Heyrman Printing captured all three when it bought out the two owners of DC Printing late in 2014, expanding their footprint into the Door County market, where the tourism industry drives printing for everything from restaurant menus and lodging brochures to outdoor banners and specialty publications. The two previous owners remain on board as employees, which aligns with Heyrman’s strategy for integrating companies following the acquisition.
“We try not to change much, knowing that each company has its own way of doing things and its own culture,” Heyrman said, noting that they took a year to integrate Green Bay Blue operations fully into their own. Now with a total of three facilities, the company needs to balance its human resource practices across different cultures to ensure customer transactions with the printer remain seamless.
With a number of printers in the marketplace preparing to sell in the next few years, Heyrman didn’t necessarily indicate his firm is in an acquisition mode, but if the right set of circumstances presented themselves, Heyrman said the 84-year-old company started by his great-grandfather could examine further growth.
“We’re always open to talking, and if the right opportunity comes along, we’ll certainly consider it,” Heyrman said.
Employees taking over
Sometimes, the owner of the business wants to divest themselves of the asset, and the ideal buyers are those on the payroll. That’s particularly the case when the owner isn’t involved in the day-to-day operations of the business.
This past October, Primadata President Mike Mapes heard from the company’s owners in Nashville that they planned to divest themselves of the Ashwaubenon-based variable data printing and mailing firm after they received an offer to sell the remainder of their company to a manufacturer of plastic gift, credit and debit cards. That buyer wasn’t interested in including the Primadata operations in its acquisition. Primadata’s owners approached Mapes about the possibility of putting together an equity group to take over the company, adding that they intended to divest themselves of it one way or another.

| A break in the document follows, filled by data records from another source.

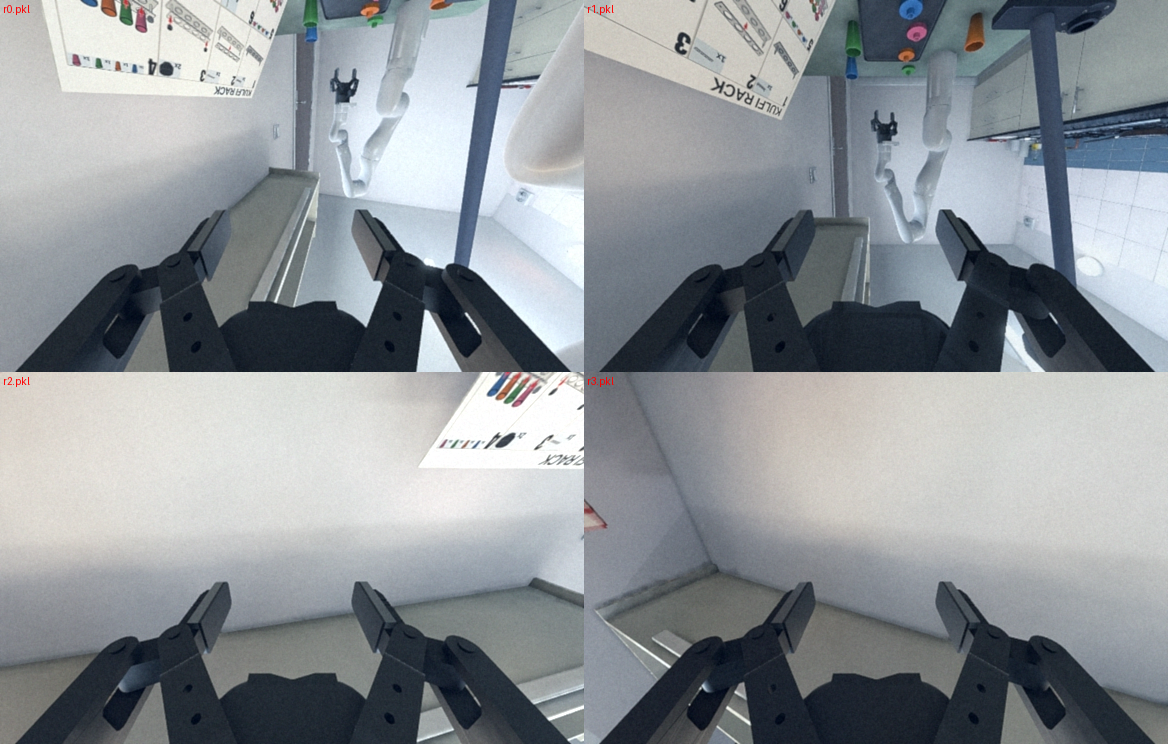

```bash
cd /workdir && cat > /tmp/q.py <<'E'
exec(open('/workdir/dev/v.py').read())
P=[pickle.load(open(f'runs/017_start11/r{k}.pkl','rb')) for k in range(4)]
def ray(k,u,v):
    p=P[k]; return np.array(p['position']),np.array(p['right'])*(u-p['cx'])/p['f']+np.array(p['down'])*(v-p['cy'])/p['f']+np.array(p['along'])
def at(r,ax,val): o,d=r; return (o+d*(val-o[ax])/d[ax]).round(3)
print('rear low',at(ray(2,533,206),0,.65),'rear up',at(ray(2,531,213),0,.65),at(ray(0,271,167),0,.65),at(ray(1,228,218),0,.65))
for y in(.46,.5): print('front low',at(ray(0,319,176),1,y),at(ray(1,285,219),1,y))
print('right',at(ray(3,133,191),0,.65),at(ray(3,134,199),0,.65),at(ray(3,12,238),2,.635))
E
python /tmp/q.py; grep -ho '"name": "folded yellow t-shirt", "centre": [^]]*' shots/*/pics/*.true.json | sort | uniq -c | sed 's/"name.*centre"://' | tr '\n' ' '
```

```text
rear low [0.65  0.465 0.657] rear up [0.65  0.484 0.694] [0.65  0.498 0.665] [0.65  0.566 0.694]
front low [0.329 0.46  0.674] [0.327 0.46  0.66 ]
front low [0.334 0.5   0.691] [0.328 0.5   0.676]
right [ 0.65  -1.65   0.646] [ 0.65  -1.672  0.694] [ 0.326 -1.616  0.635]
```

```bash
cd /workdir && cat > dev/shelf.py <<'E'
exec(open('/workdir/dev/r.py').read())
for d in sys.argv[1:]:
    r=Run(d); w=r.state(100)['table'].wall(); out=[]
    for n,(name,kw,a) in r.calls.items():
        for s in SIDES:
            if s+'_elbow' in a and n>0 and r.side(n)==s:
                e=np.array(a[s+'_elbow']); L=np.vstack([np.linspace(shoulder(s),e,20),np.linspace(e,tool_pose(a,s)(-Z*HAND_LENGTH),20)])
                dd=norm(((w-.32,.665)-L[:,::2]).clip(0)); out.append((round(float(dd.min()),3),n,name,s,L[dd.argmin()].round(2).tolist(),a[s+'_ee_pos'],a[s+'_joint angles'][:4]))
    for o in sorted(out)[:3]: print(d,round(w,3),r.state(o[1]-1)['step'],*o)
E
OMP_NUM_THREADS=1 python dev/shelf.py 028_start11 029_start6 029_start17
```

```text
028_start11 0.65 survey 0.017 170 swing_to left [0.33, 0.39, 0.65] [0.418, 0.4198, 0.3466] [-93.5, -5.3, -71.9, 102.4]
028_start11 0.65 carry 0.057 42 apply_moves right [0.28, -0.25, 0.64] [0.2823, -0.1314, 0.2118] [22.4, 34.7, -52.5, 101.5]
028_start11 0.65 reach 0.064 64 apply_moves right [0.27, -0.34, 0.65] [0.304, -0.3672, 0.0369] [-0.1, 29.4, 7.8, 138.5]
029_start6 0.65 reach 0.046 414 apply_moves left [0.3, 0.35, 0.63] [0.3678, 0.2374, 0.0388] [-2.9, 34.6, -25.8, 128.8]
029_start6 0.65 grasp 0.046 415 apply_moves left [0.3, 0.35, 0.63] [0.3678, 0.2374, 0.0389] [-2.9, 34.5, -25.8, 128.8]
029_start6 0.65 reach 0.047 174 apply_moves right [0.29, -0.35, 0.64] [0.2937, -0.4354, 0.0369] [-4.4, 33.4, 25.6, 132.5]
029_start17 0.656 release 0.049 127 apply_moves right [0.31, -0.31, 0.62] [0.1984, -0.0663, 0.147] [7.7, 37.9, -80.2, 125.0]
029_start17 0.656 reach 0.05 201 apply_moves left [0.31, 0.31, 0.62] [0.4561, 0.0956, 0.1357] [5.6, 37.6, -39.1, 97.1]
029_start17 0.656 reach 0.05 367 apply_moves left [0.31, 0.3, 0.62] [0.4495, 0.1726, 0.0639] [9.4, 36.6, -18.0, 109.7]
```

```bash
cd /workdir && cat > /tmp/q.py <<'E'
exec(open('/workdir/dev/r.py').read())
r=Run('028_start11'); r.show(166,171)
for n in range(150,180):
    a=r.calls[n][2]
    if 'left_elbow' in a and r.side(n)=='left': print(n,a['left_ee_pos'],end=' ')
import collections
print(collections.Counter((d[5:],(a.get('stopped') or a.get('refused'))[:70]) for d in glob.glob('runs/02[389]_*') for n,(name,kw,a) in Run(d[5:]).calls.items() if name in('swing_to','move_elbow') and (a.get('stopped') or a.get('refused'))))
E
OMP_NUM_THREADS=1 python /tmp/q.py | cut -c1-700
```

“We knew at some point in the next two years they were going to sell us to another printer or merge us with someone else,” said Mapes, who served as the chief operating officer at the time.
Mapes knew his team wanted to keep the company intact. It experienced strong double-digit sales increases from the previous year, as well as a substantial increase in profitability.
“We had a strong rebuilding of our reputation among our past customers” Mapes said of Primadata’s recent success. And those aspects of the business were poised to grow further. Mapes teamed up with Steve Hurning, the company’s chief financial officer, and production manager Justin Barber, who’d been with Primadata for seven years.
Mapes admits the three partners had little due diligence to scrutinize. The team already ran the 20-employee business on their own for the past two years, and were familiar with the clients, the equipment and the company’s debt service and financial position.
The bit of diligence they did conduct was to work with an attorney to draft a partnership agreement among the three co-workers and to set up a buy-sell agreement with the sellers. Fortunately for the benefit of the entire transaction, the sellers were willing to finance the deal for five years at terms all parties found fair.
“We put this together much quicker that way. It would have taken much more time if we had to seek other means of financing,” Mapes said. “They wanted to put us in a position to be as successful as possible. They want us to be able to repay the note, and they want us to be sustainable for the long term.”
Ultimately, the acquisition – which consummated in December – was about as ideal of a process as could be transacted. Mapes attributed the successful transaction to the high level of comfort and substantial trust among the three buying partners and the seller. Looking ahead into the first few months of new ownership, Mapes emphasized effort will be placed on communicating to employees, customers and vendors that not much will change from the manner in which business has been conducted in the past.